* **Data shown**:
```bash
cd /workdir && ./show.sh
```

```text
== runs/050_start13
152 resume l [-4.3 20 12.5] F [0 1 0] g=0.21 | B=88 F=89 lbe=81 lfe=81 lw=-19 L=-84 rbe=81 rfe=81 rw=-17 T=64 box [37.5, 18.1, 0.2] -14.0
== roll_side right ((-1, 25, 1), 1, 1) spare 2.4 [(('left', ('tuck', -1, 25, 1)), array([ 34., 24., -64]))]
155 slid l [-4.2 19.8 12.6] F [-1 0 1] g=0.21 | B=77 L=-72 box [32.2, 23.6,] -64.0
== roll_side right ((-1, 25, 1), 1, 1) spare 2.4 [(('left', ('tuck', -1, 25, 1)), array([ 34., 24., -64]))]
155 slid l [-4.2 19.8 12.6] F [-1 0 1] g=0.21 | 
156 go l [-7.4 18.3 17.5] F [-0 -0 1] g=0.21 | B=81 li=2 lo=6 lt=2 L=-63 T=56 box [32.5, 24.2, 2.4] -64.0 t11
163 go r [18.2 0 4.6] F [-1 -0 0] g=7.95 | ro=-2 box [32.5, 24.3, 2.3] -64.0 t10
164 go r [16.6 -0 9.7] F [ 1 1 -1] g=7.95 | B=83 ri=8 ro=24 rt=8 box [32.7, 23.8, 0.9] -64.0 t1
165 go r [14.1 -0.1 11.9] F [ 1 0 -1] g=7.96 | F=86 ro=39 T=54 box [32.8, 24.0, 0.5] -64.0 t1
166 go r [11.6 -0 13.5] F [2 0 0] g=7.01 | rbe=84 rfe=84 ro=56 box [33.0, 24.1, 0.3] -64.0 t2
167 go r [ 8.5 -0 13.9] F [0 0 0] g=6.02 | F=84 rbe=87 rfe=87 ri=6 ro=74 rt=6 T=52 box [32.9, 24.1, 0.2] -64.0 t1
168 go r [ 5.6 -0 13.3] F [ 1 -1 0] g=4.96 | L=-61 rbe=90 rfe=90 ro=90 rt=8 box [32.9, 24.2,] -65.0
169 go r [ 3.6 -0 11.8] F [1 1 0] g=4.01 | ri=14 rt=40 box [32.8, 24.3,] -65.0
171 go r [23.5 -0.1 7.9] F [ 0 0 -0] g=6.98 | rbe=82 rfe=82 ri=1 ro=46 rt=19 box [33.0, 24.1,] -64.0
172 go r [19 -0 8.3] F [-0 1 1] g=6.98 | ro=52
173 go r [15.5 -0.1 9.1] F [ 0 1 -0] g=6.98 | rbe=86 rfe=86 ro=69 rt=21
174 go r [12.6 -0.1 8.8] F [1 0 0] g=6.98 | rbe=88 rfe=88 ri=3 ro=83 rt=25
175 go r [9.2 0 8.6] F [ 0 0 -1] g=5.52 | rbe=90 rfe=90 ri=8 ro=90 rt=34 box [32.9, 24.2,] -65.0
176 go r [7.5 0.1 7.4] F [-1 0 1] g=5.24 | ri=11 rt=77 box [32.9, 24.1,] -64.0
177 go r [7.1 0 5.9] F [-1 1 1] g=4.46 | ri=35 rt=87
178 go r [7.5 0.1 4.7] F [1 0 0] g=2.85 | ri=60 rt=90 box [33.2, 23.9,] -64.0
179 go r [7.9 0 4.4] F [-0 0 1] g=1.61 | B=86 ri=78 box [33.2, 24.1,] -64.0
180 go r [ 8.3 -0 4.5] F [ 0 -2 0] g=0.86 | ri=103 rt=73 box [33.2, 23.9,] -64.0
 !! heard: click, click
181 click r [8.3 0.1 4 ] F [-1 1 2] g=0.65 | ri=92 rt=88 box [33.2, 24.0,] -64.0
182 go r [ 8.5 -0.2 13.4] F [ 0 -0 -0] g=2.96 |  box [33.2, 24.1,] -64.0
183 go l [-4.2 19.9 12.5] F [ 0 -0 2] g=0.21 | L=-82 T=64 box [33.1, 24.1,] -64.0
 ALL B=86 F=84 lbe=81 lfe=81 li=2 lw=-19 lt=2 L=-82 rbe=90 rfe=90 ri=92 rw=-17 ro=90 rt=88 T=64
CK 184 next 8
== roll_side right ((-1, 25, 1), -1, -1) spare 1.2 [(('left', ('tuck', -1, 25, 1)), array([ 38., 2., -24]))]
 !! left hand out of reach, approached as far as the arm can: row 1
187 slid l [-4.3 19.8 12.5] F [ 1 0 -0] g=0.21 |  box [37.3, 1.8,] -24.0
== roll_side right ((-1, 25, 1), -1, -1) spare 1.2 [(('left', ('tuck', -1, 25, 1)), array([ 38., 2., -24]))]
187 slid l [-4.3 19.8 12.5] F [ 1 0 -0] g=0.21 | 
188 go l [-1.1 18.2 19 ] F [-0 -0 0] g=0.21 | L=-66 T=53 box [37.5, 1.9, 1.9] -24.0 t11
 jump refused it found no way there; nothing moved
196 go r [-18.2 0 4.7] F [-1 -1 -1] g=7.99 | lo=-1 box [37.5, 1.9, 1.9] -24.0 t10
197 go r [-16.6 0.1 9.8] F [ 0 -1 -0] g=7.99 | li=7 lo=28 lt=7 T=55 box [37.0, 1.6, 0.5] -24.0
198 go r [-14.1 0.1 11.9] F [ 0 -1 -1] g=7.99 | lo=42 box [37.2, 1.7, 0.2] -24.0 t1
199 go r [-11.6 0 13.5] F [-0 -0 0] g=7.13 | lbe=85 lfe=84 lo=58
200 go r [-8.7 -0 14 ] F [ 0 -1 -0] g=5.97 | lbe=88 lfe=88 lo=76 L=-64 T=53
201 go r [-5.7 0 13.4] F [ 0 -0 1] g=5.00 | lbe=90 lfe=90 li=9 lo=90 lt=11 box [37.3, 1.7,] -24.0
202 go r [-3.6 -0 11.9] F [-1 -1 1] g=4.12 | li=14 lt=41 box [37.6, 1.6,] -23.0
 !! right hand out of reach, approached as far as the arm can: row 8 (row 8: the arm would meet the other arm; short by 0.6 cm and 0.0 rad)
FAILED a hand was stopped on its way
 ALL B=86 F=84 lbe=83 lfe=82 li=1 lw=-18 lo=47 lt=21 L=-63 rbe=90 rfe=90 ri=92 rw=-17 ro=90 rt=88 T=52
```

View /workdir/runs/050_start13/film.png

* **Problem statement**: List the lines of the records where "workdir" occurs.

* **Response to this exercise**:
cd /workdir && ./show.sh
View /workdir/runs/050_start13/film.png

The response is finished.